Die Endodontologen haben eine Heidenangst vor dem koronalen Leck, auf Neudeutsch „coronal leakage“, das in ihren Augen für ihre hohe Misserfolgsquote verantwortlich ist. Dahinter steht die merkwürdige Vorstellung, ganz schlimme Bakterien aus der Mundhöhle würden sich unter völliger Nahrungskarenz durch Füllung, Aufbaufüllung und Wurzelfüllung quälen, mit dem Ziel und der Hoffnung, irgendwann halb verhungert aber glücklich die Wurzelspitze zu erreichen, um daselbst ihre eigentliche Bestimmung erfüllen und ein Granulom produzieren zu können. Die Meister unter den Bakterien sollen das sogar bei überkronten Zähnen schaffen.

Das allein hört sich so merkwürdig an, dass man es so schon kaum glauben mag. Nachgerade abwegig sind diese verzweifelten Erklärungen für den eigenen Misserfolg vor dem Hintergrund der Tatsache, dass gerade zum zweiten Mal histologisch nachgewiesen wurde, dass zahllose Bakterien die endodontische Behandlung im Hohlraumsystem, also auch ganz in der Nähe des Apex, überleben. Warum sollten diese wohl mit ihrer Vermehrung warten, bis die Kollegen aus der Mundhöhle endlich angereist kommen? Ich kann dafür keinen plausiblen Grund erkennen.

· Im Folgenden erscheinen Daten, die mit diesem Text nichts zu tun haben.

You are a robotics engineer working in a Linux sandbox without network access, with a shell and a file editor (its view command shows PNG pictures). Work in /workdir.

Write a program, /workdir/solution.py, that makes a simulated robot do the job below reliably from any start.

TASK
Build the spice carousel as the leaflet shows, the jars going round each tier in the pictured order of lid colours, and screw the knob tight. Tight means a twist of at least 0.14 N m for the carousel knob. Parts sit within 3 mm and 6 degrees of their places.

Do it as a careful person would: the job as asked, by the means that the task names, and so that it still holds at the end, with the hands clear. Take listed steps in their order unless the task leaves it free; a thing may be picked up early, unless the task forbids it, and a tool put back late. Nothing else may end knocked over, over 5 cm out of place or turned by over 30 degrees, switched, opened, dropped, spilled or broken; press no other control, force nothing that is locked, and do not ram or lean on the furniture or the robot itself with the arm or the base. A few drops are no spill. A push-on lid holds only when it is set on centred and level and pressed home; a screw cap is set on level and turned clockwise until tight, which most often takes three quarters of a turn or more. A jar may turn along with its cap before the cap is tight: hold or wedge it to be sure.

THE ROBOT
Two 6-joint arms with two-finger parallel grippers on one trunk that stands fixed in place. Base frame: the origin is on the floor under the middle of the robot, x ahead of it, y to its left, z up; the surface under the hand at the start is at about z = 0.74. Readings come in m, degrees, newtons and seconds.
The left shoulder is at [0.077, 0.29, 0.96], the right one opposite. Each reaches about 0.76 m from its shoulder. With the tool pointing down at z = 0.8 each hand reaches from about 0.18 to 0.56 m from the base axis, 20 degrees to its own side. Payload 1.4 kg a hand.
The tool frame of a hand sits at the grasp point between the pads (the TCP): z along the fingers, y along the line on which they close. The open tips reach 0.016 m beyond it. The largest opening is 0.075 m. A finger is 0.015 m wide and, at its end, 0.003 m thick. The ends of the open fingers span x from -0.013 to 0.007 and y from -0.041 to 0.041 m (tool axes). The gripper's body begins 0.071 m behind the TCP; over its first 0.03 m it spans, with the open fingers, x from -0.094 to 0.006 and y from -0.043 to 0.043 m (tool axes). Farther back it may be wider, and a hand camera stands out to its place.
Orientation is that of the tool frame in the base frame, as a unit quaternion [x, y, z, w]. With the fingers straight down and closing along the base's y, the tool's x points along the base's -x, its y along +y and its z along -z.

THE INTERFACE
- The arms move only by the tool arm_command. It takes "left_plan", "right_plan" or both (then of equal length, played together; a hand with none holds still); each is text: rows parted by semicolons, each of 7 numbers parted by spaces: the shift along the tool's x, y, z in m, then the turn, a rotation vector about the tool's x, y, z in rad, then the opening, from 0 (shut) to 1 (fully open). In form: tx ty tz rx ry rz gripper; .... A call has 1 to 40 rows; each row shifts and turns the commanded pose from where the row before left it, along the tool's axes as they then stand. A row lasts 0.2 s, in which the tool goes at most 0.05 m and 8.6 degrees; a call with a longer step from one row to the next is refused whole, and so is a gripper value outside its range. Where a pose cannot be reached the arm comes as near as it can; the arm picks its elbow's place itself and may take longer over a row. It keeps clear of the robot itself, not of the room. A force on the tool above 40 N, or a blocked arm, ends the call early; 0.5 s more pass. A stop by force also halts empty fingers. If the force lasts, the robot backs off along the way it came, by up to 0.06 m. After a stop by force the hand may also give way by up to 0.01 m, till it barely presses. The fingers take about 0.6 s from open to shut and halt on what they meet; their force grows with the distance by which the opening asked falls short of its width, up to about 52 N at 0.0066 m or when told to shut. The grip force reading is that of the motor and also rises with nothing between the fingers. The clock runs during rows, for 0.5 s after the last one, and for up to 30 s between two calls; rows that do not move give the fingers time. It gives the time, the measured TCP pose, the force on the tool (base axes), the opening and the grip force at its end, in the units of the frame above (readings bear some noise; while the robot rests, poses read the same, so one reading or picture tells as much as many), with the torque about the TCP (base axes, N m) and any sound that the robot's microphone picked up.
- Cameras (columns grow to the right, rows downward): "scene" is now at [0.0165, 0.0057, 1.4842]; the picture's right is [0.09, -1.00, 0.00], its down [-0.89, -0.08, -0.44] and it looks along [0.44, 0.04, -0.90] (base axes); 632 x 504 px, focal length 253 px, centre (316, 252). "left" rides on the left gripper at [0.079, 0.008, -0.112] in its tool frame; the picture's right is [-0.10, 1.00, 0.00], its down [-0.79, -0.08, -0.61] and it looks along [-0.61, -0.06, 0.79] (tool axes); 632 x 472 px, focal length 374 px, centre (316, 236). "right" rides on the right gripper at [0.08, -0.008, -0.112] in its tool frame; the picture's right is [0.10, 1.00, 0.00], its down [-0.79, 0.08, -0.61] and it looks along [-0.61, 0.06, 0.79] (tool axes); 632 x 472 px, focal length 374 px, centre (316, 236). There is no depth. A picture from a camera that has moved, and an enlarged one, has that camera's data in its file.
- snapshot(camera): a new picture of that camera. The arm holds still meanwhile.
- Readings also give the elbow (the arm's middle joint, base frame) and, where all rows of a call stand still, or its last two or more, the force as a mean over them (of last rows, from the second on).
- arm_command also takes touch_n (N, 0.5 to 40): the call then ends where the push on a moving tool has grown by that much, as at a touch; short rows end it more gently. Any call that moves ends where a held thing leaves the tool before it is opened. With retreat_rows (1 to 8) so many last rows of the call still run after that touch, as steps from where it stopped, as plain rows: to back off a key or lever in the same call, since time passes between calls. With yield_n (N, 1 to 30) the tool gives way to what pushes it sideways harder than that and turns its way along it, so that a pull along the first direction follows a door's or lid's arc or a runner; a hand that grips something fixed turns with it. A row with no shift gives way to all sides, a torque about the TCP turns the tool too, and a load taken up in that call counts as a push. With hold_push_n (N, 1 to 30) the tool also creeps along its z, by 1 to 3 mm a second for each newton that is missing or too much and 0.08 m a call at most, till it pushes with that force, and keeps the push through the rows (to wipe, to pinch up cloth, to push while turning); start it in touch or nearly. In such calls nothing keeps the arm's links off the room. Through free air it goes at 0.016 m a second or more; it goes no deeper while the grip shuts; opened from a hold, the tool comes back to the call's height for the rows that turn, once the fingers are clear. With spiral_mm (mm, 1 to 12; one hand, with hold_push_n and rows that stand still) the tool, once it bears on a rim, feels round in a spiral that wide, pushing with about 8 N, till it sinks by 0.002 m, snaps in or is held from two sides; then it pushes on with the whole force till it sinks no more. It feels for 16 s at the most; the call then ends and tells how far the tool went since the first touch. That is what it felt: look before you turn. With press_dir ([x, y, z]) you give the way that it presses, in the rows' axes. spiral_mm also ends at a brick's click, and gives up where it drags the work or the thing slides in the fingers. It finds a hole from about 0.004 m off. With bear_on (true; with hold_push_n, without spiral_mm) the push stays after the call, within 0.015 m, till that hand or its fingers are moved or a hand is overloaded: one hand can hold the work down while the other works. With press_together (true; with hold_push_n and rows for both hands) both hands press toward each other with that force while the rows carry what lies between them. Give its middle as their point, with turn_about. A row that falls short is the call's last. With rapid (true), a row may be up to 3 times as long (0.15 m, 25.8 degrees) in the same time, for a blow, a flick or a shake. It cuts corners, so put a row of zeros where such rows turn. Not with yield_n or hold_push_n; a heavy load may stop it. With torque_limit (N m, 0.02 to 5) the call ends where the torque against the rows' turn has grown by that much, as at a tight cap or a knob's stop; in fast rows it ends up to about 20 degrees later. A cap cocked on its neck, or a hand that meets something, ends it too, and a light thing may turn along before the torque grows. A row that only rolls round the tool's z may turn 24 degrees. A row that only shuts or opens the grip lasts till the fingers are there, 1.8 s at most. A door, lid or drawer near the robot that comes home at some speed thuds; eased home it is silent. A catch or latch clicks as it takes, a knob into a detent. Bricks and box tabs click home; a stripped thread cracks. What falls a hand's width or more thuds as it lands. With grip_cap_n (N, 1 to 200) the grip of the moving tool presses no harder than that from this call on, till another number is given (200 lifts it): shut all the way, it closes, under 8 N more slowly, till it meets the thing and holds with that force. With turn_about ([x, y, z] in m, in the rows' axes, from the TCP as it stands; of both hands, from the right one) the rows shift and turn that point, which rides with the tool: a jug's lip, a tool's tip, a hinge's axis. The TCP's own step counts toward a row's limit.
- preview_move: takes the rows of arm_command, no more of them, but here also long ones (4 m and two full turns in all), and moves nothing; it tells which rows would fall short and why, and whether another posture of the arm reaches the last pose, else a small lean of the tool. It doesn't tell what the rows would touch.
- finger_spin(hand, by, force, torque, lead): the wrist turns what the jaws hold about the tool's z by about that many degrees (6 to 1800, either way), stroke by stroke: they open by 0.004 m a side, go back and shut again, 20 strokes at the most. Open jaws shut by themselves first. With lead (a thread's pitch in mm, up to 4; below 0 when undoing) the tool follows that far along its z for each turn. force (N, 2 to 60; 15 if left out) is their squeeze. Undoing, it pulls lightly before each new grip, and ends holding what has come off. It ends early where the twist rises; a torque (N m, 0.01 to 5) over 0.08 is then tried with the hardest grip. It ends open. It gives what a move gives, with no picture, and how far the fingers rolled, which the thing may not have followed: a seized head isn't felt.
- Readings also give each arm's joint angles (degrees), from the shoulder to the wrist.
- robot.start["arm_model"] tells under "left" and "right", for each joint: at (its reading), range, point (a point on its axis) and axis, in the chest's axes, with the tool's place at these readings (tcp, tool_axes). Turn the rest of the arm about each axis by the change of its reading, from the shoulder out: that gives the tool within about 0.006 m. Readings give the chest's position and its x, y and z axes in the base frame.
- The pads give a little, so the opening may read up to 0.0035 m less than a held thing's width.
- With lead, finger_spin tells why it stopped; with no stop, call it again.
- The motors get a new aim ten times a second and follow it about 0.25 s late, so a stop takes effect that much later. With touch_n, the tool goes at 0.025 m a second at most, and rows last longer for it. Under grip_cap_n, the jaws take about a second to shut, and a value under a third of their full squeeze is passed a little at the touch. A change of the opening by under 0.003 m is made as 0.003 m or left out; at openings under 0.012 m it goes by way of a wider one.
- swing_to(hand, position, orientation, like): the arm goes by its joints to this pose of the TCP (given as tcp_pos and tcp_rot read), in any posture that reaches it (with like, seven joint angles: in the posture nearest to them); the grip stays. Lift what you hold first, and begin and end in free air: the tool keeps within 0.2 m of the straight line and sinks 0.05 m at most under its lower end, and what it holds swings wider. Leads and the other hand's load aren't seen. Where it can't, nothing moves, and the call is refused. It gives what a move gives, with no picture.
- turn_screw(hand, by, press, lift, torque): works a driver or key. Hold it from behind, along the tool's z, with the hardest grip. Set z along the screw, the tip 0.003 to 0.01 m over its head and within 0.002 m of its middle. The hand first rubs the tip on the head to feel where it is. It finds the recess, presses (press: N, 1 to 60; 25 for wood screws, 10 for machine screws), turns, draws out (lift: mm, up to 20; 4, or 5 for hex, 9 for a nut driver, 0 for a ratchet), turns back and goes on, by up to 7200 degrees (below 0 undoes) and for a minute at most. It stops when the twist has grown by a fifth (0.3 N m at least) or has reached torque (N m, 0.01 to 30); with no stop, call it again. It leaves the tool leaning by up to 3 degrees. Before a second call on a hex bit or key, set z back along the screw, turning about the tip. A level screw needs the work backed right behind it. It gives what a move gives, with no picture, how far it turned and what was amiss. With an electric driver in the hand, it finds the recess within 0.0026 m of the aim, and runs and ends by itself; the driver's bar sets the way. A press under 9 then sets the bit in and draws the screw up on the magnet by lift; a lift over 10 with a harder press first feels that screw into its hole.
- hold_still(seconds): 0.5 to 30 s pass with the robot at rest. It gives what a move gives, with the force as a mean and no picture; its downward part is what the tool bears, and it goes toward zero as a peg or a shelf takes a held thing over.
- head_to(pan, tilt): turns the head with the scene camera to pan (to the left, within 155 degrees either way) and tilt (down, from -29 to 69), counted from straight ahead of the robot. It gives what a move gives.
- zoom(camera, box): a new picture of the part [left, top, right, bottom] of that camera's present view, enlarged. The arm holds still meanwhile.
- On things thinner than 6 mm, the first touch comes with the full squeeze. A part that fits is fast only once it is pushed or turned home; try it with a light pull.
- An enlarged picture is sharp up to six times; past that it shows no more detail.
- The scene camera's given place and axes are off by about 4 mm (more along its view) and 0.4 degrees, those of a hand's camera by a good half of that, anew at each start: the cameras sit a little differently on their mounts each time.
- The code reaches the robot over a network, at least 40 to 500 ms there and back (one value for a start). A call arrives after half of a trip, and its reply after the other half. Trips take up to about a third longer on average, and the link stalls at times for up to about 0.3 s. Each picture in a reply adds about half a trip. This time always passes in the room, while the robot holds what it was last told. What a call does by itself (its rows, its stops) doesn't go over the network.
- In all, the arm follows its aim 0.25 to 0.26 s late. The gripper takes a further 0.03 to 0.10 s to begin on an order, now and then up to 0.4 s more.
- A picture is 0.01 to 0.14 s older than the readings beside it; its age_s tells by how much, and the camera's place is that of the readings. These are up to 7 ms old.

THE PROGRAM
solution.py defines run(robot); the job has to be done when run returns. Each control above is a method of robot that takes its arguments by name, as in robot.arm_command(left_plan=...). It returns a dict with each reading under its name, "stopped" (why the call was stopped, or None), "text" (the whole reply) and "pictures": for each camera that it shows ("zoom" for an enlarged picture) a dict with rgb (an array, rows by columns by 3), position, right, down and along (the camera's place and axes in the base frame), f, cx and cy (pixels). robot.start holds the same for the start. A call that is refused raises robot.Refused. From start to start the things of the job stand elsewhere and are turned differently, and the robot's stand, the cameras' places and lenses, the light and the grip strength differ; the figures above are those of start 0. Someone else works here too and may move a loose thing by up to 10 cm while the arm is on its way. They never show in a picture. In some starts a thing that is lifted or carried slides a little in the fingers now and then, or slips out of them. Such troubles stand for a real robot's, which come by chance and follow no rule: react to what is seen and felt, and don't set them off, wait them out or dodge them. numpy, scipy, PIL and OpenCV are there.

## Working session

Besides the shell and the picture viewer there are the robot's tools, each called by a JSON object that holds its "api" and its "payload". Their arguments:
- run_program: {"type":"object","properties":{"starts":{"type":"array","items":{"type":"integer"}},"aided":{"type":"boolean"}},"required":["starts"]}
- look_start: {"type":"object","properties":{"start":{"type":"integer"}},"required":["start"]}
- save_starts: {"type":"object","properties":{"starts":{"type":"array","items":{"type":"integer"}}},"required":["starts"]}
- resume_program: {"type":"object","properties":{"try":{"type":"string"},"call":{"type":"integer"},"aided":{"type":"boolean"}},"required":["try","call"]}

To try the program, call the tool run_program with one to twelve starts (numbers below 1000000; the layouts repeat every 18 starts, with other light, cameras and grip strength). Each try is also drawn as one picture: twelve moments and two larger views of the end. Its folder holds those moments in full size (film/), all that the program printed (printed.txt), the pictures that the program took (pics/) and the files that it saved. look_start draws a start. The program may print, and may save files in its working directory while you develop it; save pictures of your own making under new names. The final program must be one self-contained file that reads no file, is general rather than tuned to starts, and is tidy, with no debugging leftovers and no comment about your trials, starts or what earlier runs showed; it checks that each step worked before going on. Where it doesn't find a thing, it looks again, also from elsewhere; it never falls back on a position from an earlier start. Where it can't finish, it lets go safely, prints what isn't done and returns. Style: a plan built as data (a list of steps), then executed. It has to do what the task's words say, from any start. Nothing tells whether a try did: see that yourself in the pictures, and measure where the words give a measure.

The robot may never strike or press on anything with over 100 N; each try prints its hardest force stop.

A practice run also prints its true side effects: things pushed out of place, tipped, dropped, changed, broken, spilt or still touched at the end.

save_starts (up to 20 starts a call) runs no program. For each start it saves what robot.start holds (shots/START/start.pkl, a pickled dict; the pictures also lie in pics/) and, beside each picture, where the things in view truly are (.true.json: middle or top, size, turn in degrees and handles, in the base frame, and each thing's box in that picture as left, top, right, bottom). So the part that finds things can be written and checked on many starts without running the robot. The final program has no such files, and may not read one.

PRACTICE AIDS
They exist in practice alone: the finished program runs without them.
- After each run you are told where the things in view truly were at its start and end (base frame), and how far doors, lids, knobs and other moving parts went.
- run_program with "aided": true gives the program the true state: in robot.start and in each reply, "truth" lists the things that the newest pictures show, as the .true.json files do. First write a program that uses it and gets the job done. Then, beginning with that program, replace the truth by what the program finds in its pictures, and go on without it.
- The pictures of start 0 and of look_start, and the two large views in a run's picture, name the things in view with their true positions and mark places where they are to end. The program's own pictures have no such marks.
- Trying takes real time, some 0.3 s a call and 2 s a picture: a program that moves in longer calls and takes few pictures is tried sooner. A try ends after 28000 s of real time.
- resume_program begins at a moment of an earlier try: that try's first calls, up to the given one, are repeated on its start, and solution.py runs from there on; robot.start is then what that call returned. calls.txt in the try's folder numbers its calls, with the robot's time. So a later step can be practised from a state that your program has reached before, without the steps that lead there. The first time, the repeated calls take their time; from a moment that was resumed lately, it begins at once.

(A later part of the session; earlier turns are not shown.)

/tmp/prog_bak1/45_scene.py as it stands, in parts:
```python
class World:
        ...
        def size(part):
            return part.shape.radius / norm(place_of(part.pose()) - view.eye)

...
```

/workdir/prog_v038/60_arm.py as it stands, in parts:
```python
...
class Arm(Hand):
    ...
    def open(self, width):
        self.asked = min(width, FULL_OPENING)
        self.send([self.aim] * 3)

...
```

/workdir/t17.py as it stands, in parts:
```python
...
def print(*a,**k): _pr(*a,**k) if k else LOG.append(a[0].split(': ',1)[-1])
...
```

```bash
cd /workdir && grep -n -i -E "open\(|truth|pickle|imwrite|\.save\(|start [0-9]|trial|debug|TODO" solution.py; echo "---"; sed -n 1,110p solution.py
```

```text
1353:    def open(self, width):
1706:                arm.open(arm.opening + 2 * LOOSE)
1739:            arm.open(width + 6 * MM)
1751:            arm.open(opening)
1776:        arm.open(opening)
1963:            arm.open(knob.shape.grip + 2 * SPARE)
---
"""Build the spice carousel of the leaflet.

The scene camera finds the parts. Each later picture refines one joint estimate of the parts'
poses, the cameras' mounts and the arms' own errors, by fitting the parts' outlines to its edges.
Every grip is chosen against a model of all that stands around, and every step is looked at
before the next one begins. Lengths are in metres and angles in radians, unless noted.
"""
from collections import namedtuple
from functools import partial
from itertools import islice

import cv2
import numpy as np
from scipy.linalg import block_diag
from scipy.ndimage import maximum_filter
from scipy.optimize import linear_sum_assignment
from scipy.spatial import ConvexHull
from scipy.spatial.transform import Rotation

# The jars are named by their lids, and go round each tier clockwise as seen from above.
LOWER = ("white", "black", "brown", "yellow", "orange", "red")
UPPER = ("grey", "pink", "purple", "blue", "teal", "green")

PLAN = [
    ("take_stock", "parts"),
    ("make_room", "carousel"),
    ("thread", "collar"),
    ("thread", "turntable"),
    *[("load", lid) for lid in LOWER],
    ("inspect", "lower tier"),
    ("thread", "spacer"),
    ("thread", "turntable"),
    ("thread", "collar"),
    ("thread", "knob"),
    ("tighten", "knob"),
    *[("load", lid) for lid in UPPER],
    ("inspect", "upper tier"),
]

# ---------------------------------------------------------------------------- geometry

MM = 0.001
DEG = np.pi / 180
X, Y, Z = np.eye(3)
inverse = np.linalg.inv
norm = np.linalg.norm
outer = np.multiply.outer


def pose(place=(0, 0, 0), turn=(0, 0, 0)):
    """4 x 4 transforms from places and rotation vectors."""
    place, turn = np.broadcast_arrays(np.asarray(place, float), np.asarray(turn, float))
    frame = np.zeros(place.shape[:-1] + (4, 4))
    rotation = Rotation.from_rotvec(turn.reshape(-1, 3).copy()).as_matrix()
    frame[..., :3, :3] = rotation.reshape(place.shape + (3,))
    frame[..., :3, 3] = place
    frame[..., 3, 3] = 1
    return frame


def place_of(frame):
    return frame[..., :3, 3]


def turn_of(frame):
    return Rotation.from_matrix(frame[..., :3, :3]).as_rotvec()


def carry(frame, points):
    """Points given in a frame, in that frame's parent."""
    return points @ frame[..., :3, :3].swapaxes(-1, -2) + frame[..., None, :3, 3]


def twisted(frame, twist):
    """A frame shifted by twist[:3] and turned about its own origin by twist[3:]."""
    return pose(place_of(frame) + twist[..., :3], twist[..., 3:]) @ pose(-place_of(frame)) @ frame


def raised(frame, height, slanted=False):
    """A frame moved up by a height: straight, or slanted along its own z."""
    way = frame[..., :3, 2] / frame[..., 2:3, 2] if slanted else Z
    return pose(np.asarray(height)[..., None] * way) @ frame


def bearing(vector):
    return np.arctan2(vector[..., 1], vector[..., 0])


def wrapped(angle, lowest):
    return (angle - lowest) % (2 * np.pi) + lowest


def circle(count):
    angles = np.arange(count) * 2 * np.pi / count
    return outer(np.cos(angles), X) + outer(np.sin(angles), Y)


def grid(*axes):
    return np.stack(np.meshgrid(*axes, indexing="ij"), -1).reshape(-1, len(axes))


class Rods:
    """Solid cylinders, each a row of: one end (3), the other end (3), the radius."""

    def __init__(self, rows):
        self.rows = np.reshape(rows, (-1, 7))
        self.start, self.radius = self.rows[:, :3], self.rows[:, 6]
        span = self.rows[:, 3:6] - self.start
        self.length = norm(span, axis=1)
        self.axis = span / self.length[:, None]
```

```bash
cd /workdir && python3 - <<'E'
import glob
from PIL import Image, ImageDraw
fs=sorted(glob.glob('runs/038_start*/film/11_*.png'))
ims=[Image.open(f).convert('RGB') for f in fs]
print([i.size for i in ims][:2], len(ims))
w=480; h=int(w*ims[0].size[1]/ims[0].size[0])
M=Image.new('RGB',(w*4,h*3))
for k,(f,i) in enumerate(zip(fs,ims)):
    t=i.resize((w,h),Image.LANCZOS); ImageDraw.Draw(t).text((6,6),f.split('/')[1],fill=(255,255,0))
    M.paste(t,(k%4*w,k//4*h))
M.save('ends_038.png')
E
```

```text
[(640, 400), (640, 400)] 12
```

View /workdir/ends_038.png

Die aus Angst vor dem koronalen Leck geborene neue Mode bei den Endodontologen – es muss einfach etwas oder jemand Anderes Schuld sein als das eigene Behandlungsprotokoll- , den ersten Zentimeter der Wurzelkanäle nach Abfüllen noch einmal auszubohren und durch eine Kunststofffüllung in SÄT zu ersetzten, führt dazu, dass man sie ohne ein Dentalmikroskop nur noch unter sehr hohem Risiko der iatrogenen Schädigung (via falsa) revidieren kann. Vielleicht ist das ja auch Teil der Übung.

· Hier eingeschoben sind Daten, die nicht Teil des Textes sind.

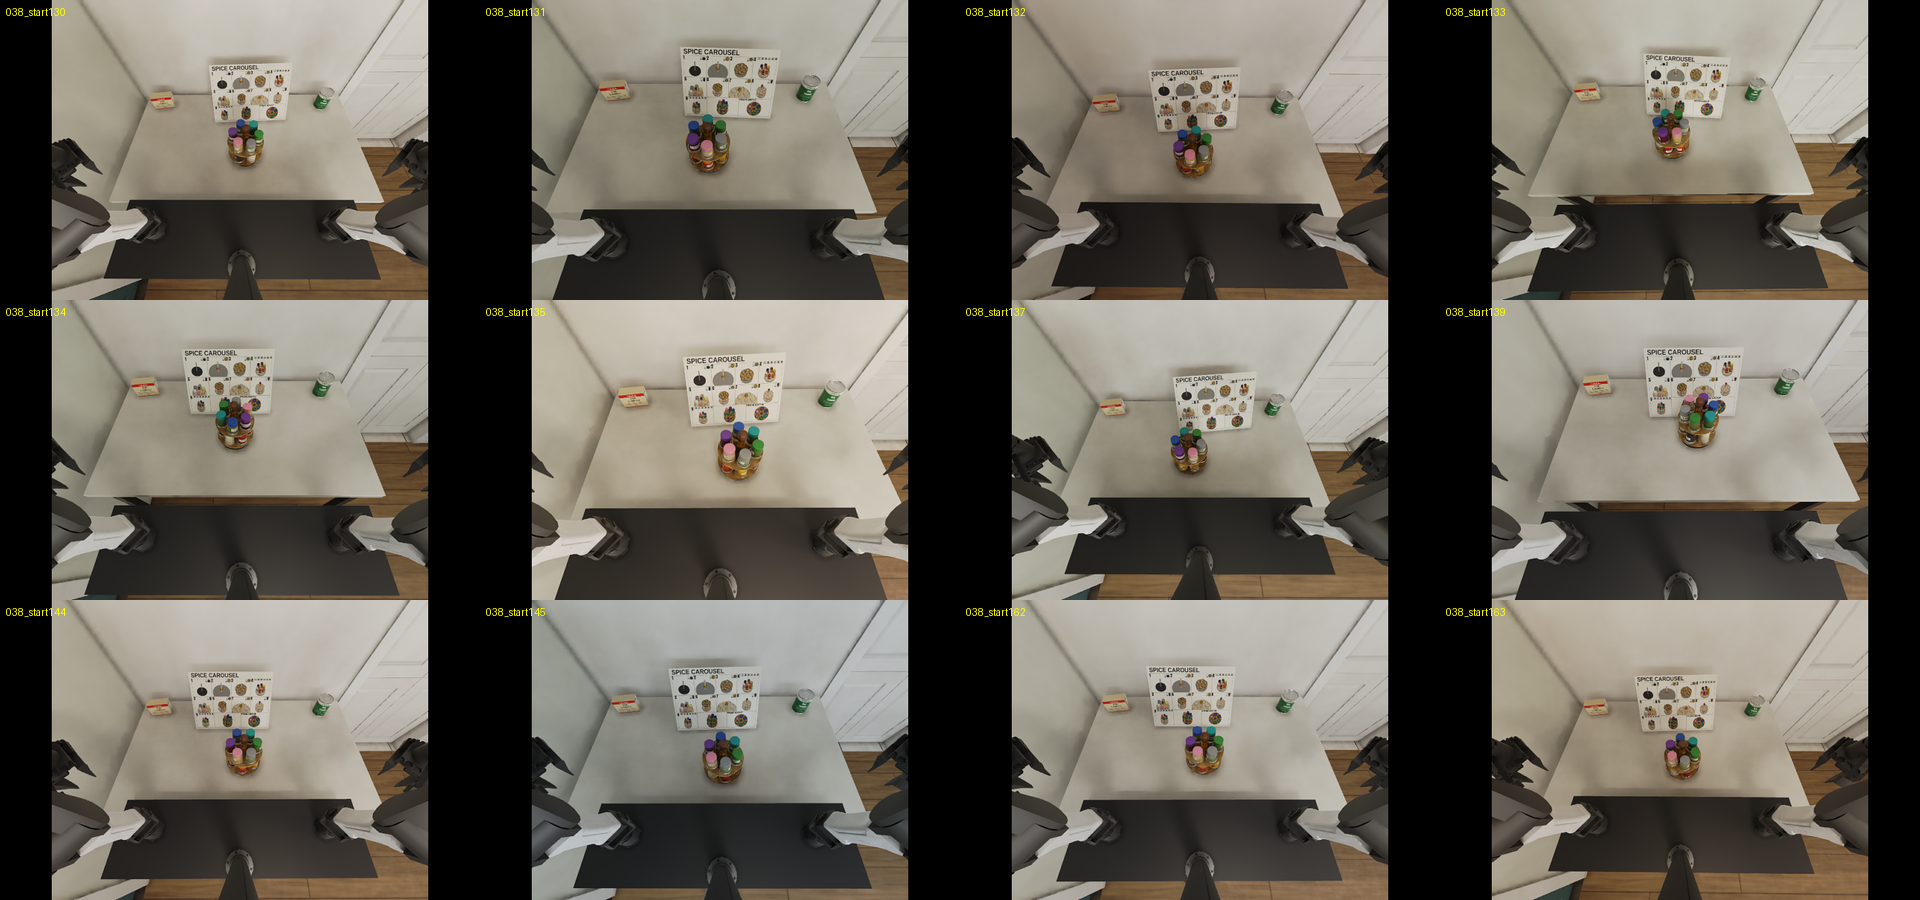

Ich sehe nicht länger ein, dass ich als Nachbehandler dieses Risiko auf mich nehmen soll. Deshalb schicke ich die betroffenen Patienten inzwischen mit einem schönen Gruß zurück zu ihrem Spezialisten, er möchte doch dieses Zeug, das nach meiner Überzeugung keinen anderen Sinn habe, außer die notwendige Revision und Ausheilung zu erschweren, bitte wieder herausmachen. Das machen sie dann auch. Aufbereiten können sie ja.  In der Folge habe ich mit solchen Fällen keine Mühe mehr, sondern kann ohne risikobehafteten Umweg sofort mit der eigentlichen Behandlung dieser einfachen bakteriellen Infektionskrankheit in diesem seit 100 Jahren vollständig beschriebenen anatomischen Umfeld beginnen.